Interest Rate RiskBonds
Interest rate risk is the possibility that interest rates will increase. This occurs when a central bank with jurisdiction over the currency of your bond’s issue raises rates. The price of a bond moves in opposition to the interest rate. If you are holding a fixed rate bond and the central bank moves the interest rate downward, your bond’s market value will increase. If you have a bond at the current rate and the central bank moves the interest rate upward, your bond’s market value will decrease.
When interest rates rise, your first option is to immediately sell your bond for the reduced price. You can purchase bonds which pay the higher rates with your sales proceeds. Your other option is to hold the bond. You would lose the potential future interest you’d receive if you reinvested the money at higher interest rates post sale. You won’t suffer the immediate decrease in value from the sale.
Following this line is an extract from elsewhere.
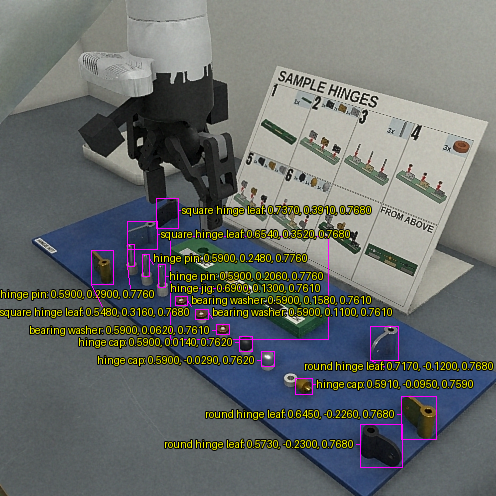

You should note that the market prices of bonds move, but the payments of interest or maturities will not be affected. If you hold onto your bonds, you will receive the same interest and maturity payment. If rates rise, you will lose potential profit by holding the bond. The value of actual payments will not decrease.
Long term bonds are strongly affected by these changes, since their interest payments last for longer periods. Investors desire to be locked into bonds above market rates for the long term, and avoid long term below market rates. The price of long term bonds move farther in relation to interest rates than short term bonds.